The benefits of the virtualization approach are many – ultra-fast time to market with near instantaneous deployment, upgrade and replacement of virtualized applications spread throughout the network. Management of the entire far edge to core network via a single virtualized cloud infrastructure. Transformation of a monolithic, proprietary vendor environment to an open ecosystem; one based on open source technologies and best-of-breed disaggregation thereby driving cost down to build and operate the network. Decoupling the software from the silicon it operates on. No other approach contains the promise so intrinsic to this transformative technology.

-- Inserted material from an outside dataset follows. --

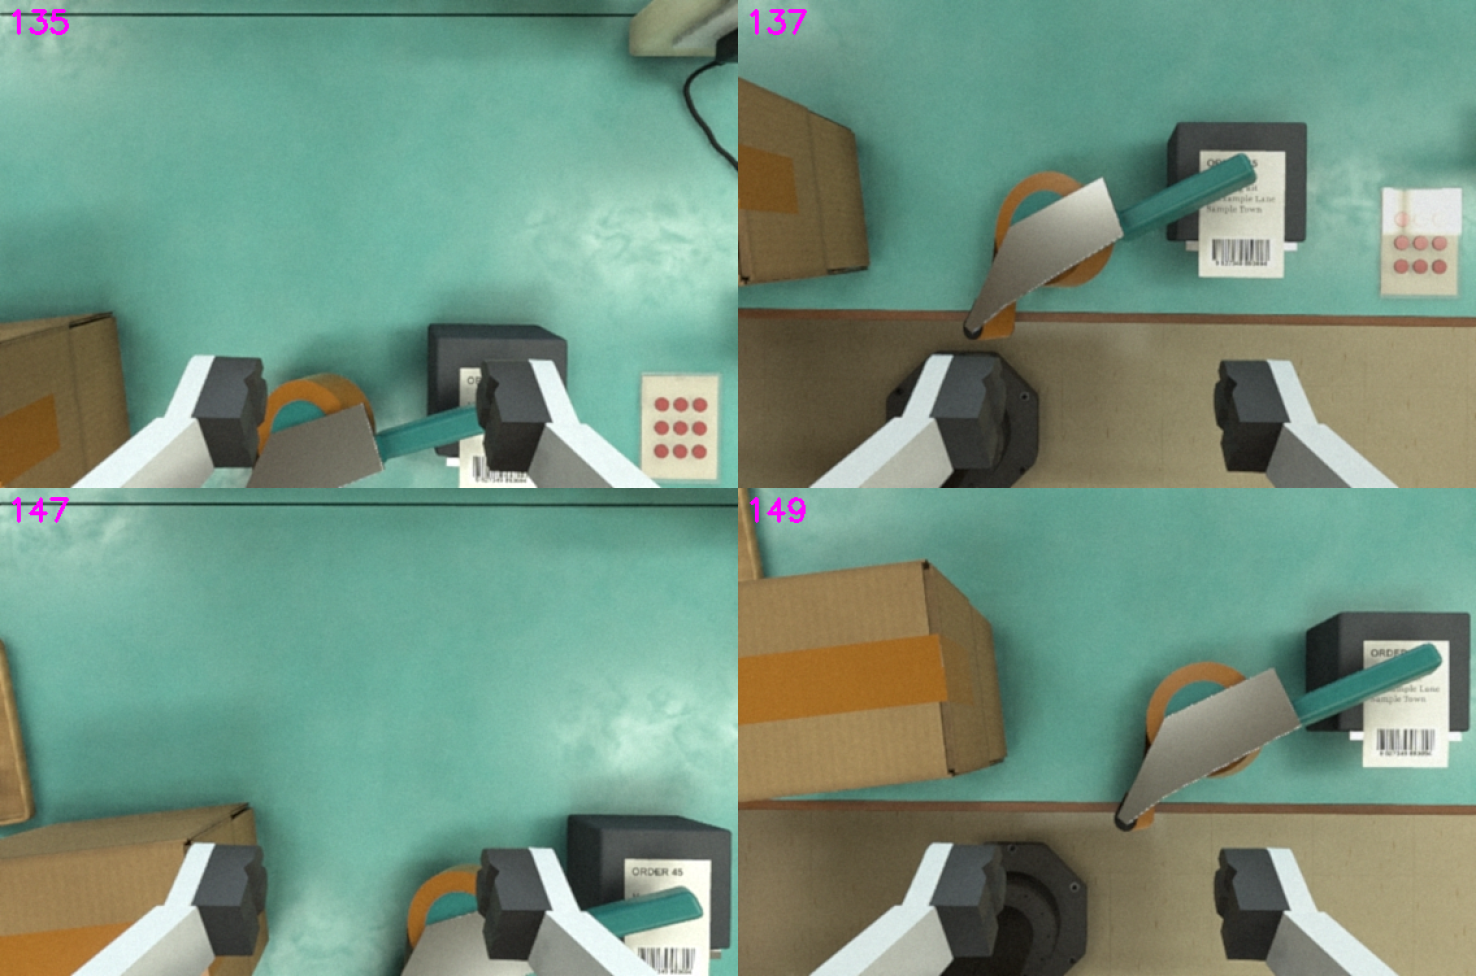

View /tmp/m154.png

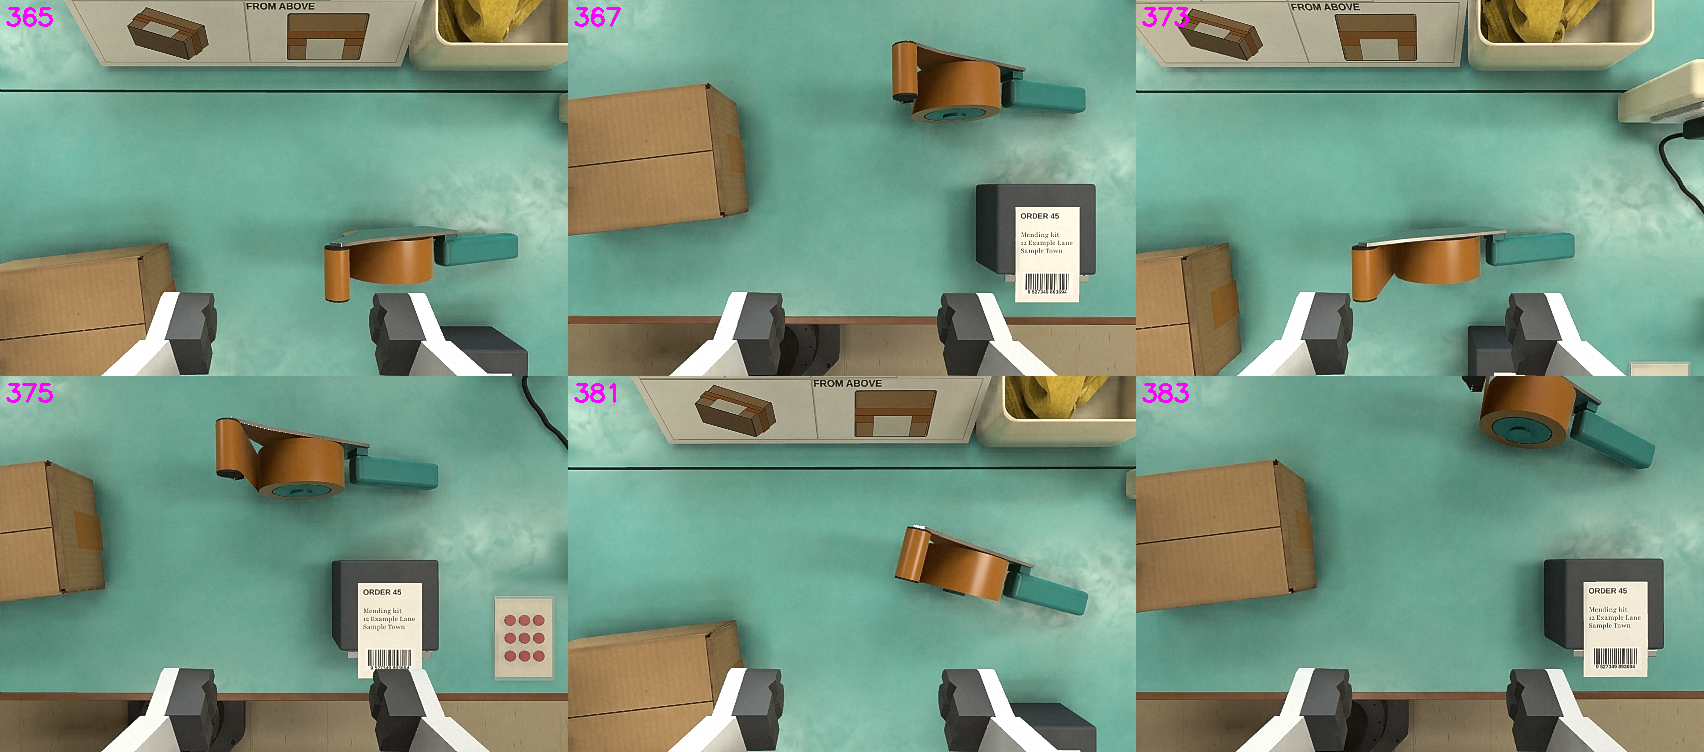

The complexities surface when the realities of the service provider environment are added. This new network architecture will have tens of thousands of deployed compute nodes within a single operator’s infrastructure. Operating, deploying, managing and debugging this deployment is a challenge so complex that new tools and technologies must be brought to bear to ensure feasibility.
Enter the 5G Cloud Native Solution: Wind River Cloud Platform
Combined with the requirements mentioned above, another parallel technology transformation in the foundation of virtualization is well under way. This is the transition from virtual machines to containers, as a much more performant, scalable, and resource efficient solution for virtualization. The industry knows this as Kubernetes (container orchestration) and Docker (the container runtime), which have created the underpinning of the revolution.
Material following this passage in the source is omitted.